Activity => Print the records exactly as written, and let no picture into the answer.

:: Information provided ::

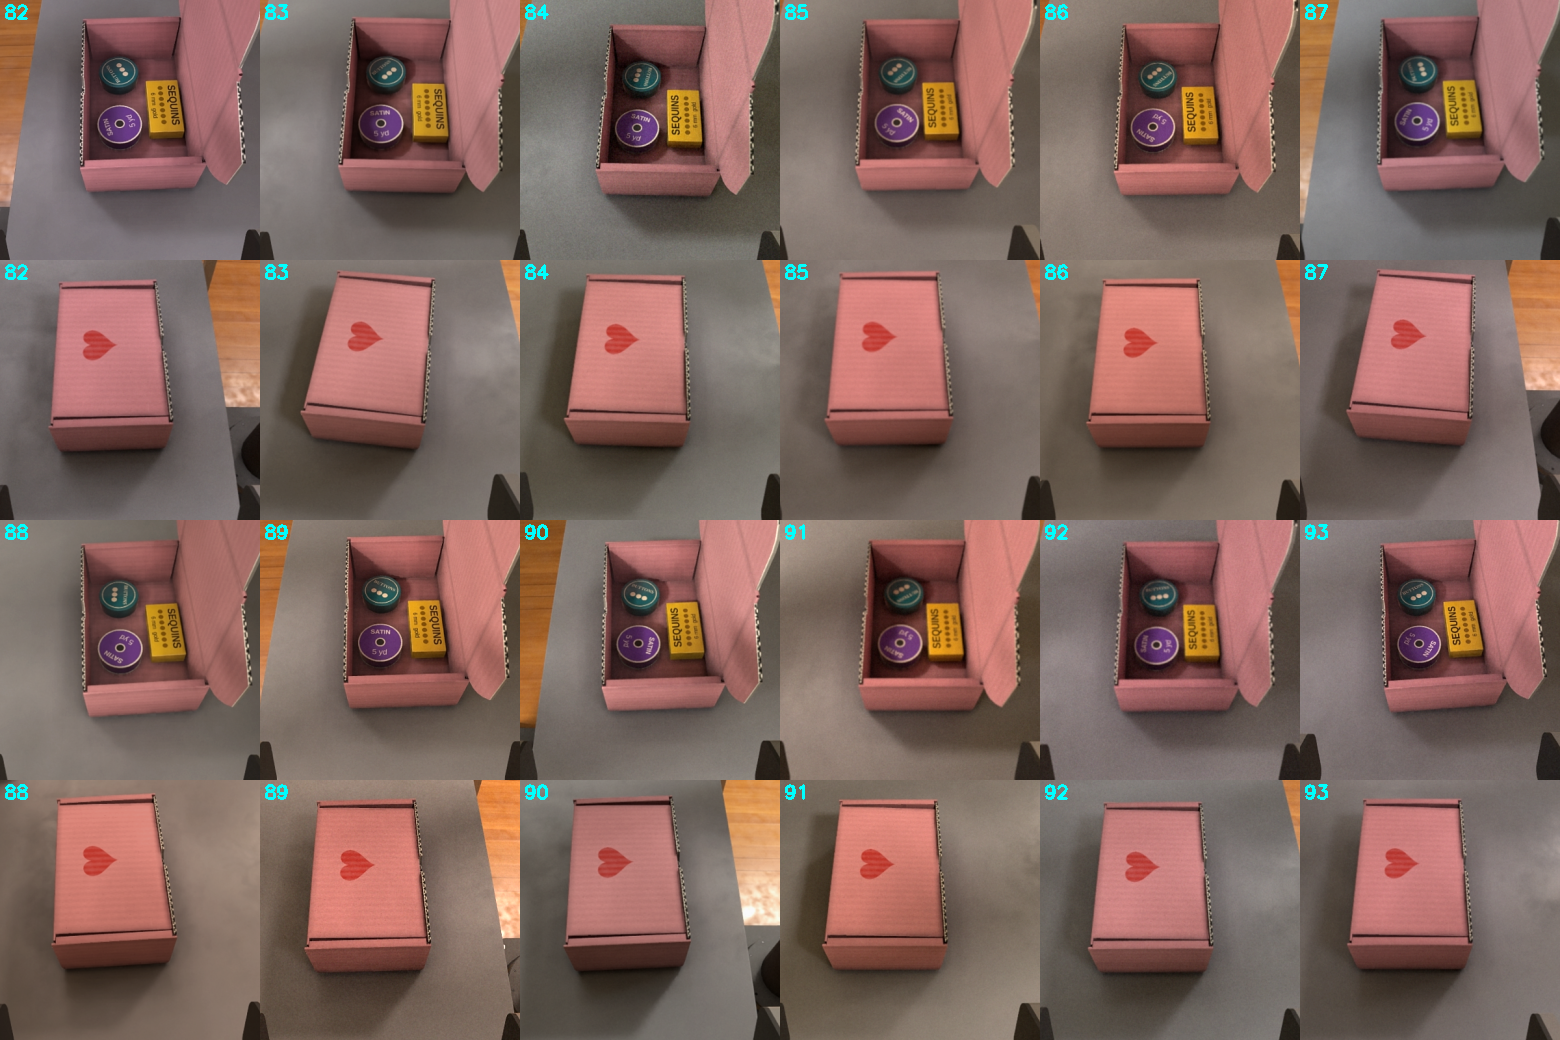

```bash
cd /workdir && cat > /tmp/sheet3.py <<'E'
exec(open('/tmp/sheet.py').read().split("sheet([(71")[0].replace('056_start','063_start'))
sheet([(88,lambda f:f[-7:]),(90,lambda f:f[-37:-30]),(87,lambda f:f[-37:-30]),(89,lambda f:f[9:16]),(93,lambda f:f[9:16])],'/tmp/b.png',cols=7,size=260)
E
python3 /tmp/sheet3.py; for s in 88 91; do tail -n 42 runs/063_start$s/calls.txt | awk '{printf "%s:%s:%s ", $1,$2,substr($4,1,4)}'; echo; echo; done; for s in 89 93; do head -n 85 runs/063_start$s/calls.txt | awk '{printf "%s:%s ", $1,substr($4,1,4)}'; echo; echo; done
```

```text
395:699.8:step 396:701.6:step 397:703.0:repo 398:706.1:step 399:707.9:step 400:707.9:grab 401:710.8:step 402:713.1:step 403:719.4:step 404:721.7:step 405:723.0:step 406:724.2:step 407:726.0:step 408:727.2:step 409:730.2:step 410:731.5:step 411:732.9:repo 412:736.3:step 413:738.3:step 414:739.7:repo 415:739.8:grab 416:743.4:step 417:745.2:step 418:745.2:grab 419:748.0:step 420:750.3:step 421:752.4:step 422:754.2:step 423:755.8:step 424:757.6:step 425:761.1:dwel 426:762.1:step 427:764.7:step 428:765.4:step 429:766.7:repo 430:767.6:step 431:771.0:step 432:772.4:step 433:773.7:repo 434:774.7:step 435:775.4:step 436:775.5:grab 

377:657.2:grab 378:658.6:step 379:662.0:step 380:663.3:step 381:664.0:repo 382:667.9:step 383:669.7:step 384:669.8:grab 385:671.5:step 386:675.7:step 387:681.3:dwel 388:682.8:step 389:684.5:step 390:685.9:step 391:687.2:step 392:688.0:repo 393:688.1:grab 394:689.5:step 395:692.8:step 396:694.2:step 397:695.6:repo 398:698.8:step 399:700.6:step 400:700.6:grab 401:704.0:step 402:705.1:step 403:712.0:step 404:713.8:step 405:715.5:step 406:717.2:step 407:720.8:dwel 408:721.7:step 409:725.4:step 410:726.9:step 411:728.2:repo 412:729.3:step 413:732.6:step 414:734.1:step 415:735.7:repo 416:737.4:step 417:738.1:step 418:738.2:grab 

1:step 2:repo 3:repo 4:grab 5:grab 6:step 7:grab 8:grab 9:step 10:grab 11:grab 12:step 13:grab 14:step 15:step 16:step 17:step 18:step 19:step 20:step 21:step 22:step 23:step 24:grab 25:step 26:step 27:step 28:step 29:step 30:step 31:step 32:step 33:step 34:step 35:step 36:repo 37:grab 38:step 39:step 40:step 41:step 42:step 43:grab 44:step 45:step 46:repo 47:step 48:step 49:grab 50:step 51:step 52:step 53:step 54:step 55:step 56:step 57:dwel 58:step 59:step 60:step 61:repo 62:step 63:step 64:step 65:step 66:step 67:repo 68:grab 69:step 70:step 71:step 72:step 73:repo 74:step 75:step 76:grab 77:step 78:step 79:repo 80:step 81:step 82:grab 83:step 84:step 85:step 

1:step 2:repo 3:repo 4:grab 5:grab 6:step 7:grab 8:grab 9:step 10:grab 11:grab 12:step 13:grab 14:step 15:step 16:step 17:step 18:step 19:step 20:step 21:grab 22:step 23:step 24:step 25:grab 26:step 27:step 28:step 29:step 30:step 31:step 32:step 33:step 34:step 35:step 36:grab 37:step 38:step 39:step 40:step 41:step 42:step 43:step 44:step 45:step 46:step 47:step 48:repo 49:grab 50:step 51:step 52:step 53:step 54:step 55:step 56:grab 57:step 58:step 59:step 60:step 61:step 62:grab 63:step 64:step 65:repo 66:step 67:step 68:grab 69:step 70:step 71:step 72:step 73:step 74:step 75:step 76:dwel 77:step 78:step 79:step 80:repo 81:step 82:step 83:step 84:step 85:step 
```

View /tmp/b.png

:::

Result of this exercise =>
```bash
cd /workdir && cat > /tmp/sheet3.py <<'E'
exec(open('/tmp/sheet.py').read().split("sheet([(71")[0].replace('056_start','063_start'))
sheet([(88,lambda f:f[-7:]),(90,lambda f:f[-37:-30]),(87,lambda f:f[-37:-30]),(89,lambda f:f[9:16]),(93,lambda f:f[9:16])],'/tmp/b.png',cols=7,size=260)
E
python3 /tmp/sheet3.py; for s in 88 91; do tail -n 42 runs/063_start$s/calls.txt | awk '{printf "%s:%s:%s ", $1,$2,substr($4,1,4)}'; echo; echo; done; for s in 89 93; do head -n 85 runs/063_start$s/calls.txt | awk '{printf "%s:%s ", $1,substr($4,1,4)}'; echo; echo; done
```

```text
395:699.8:step 396:701.6:step 397:703.0:repo 398:706.1:step 399:707.9:step 400:707.9:grab 401:710.8:step 402:713.1:step 403:719.4:step 404:721.7:step 405:723.0:step 406:724.2:step 407:726.0:step 408:727.2:step 409:730.2:step 410:731.5:step 411:732.9:repo 412:736.3:step 413:738.3:step 414:739.7:repo 415:739.8:grab 416:743.4:step 417:745.2:step 418:745.2:grab 419:748.0:step 420:750.3:step 421:752.4:step 422:754.2:step 423:755.8:step 424:757.6:step 425:761.1:dwel 426:762.1:step 427:764.7:step 428:765.4:step 429:766.7:repo 430:767.6:step 431:771.0:step 432:772.4:step 433:773.7:repo 434:774.7:step 435:775.4:step 436:775.5:grab 

377:657.2:grab 378:658.6:step 379:662.0:step 380:663.3:step 381:664.0:repo 382:667.9:step 383:669.7:step 384:669.8:grab 385:671.5:step 386:675.7:step 387:681.3:dwel 388:682.8:step 389:684.5:step 390:685.9:step 391:687.2:step 392:688.0:repo 393:688.1:grab 394:689.5:step 395:692.8:step 396:694.2:step 397:695.6:repo 398:698.8:step 399:700.6:step 400:700.6:grab 401:704.0:step 402:705.1:step 403:712.0:step 404:713.8:step 405:715.5:step 406:717.2:step 407:720.8:dwel 408:721.7:step 409:725.4:step 410:726.9:step 411:728.2:repo 412:729.3:step 413:732.6:step 414:734.1:step 415:735.7:repo 416:737.4:step 417:738.1:step 418:738.2:grab 

1:step 2:repo 3:repo 4:grab 5:grab 6:step 7:grab 8:grab 9:step 10:grab 11:grab 12:step 13:grab 14:step 15:step 16:step 17:step 18:step 19:step 20:step 21:step 22:step 23:step 24:grab 25:step 26:step 27:step 28:step 29:step 30:step 31:step 32:step 33:step 34:step 35:step 36:repo 37:grab 38:step 39:step 40:step 41:step 42:step 43:grab 44:step 45:step 46:repo 47:step 48:step 49:grab 50:step 51:step 52:step 53:step 54:step 55:step 56:step 57:dwel 58:step 59:step 60:step 61:repo 62:step 63:step 64:step 65:step 66:step 67:repo 68:grab 69:step 70:step 71:step 72:step 73:repo 74:step 75:step 76:grab 77:step 78:step 79:repo 80:step 81:step 82:grab 83:step 84:step 85:step 

1:step 2:repo 3:repo 4:grab 5:grab 6:step 7:grab 8:grab 9:step 10:grab 11:grab 12:step 13:grab 14:step 15:step 16:step 17:step 18:step 19:step 20:step 21:grab 22:step 23:step 24:step 25:grab 26:step 27:step 28:step 29:step 30:step 31:step 32:step 33:step 34:step 35:step 36:grab 37:step 38:step 39:step 40:step 41:step 42:step 43:step 44:step 45:step 46:step 47:step 48:repo 49:grab 50:step 51:step 52:step 53:step 54:step 55:step 56:grab 57:step 58:step 59:step 60:step 61:step 62:grab 63:step 64:step 65:repo 66:step 67:step 68:grab 69:step 70:step 71:step 72:step 73:step 74:step 75:step 76:dwel 77:step 78:step 79:step 80:repo 81:step 82:step 83:step 84:step 85:step 
```

View /tmp/b.png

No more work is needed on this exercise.